Top 100 American Movie Quotes of the 21st Century: #26

The actor:Heath Ledger
The character:the Joker
The film:The Dark Knight
The line:“You wanna know how I got these scars?”

Do you ever sit around and think about how the blockbuster world was so in thrall to the Joker that Skyfall remade The Dark Knight with James Bond playing Batman? Every time a villain gets caught, to this day, I still hear this little voice whispering, “He wanted to get caught!” It’s not just recent movies. It happens with vintage 1940s noirs, too. It’s ludicrous and I want to be free of it. I’m just a guy who hasn’t made a dime off of motion pictures; can you imagine being a producer or executive whose livelihood depends how well you conceal the “He wanted to get caught!” trope?

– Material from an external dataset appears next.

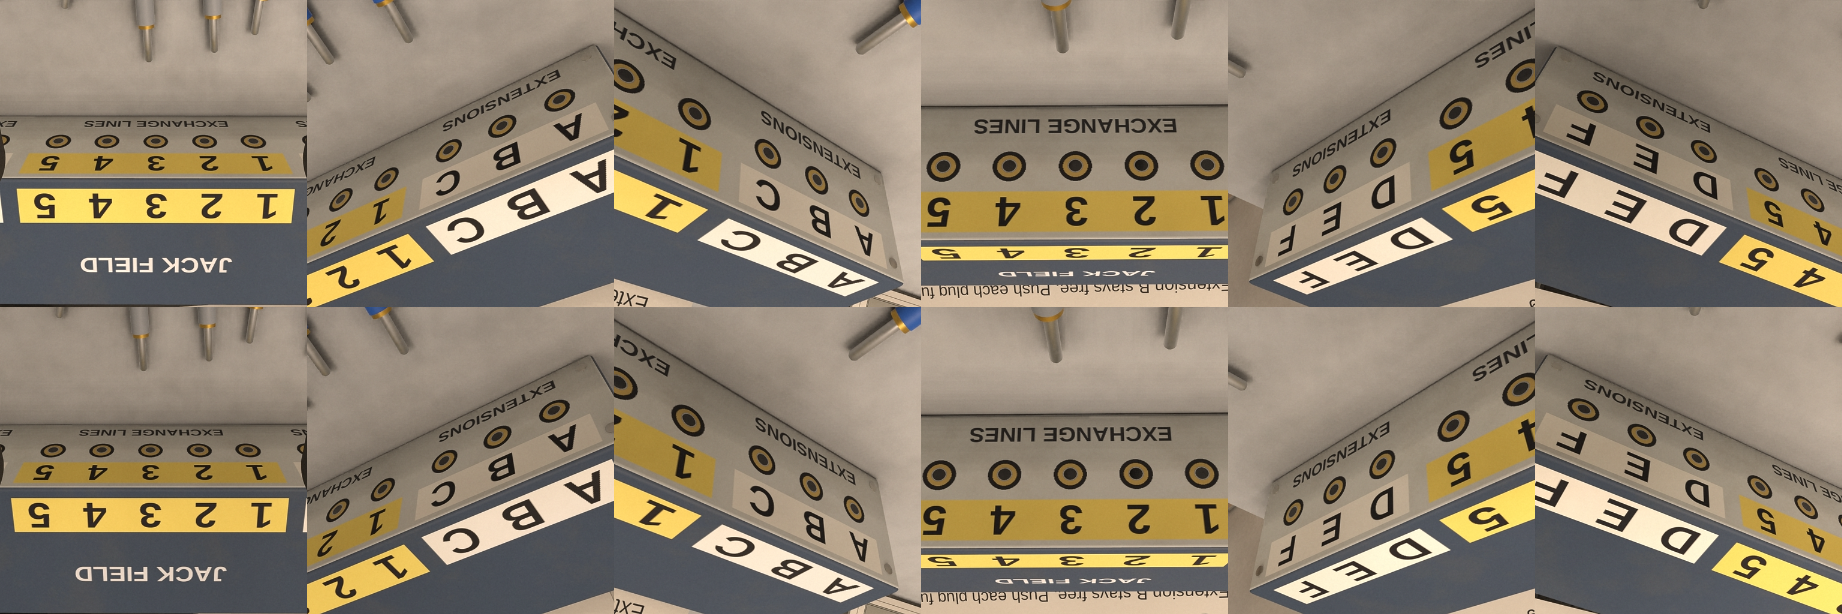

We’re fifteen years out from The Dark Knight now, or at least we will be in July; if you have a favorite pop culture site, doubtless they’ll have some retrospective coming up. I guess this counts as mine.

Superhero villainy couldn’t stay with the Joker forever, though even the MCU found itself looking for some kind of Joker-adjacent figure in its early going. Iron Man 2 sets up Malibu Tony Stark against Russian Tony Stark who’s willing to do the stuff that Tony is too Randian to do. (For Pete’s sake there’s even an alternate weapons dealer in Iron Man 2.) Thor sees our hero up against a giant robot, but of course it’s white knight competing against a trickster in Loki that spins things. What stands out in these films, Dark Knight included, is that the villain can only compete against the hero because he’s willing to do things the hero doesn’t really want to do. Who thinks that Thor is weaker than Loki? If you put Bruce Wayne and Jackanapes McTerrorism in the octagon, is there really any question who’d be able to beat up the other? The comic book movies of the early 21st Century didn’t invent the character foil, and neither did Jack Kirby or Stan Lee (or, most effectively, Chris Claremont) when they wrote those specific character foils in the first place. But there’s a massively influential period where the character foil villain is not merely ascendant in blockbuster film, but generally conceived of as the primary signifier of quality in such pictures. Thanos changed things; heck, he broke things so much that comic book movies are still trying to figure out how to recover short of “if he cracks his knuckles, 75% of all living things disappear.”

I’d wager that for most people, it’s what the Joker says in The Dark Knight that sticks out even more than his summer birthday party appearance or his appropriately shifty movements. I’m not quite there. As much as the quips have lingered with me, the image that I always come back to with Ledger’s Joker is that shot where he sticks his head out the window of that cop car, cooling himself down, releasing terminal levels of grease into Gotham’s air supply, being the dog that’s in the car rather than chasing it. The reason why I’ve gone with this line rather than another of the several that I could have picked from the Joker is because this is the most dehumanizing of the bunch. At first, it seems like this will be the most humanizing thing that he does. Here he is, sharing an intimate childhood memory! The stars are just like us! Of course, it’s not that easy. How he got those scars is purposely unknowable, because the Joker is not a human being. He’s transcended Bruce Wayne; he’s transcended all of us except the worst of us.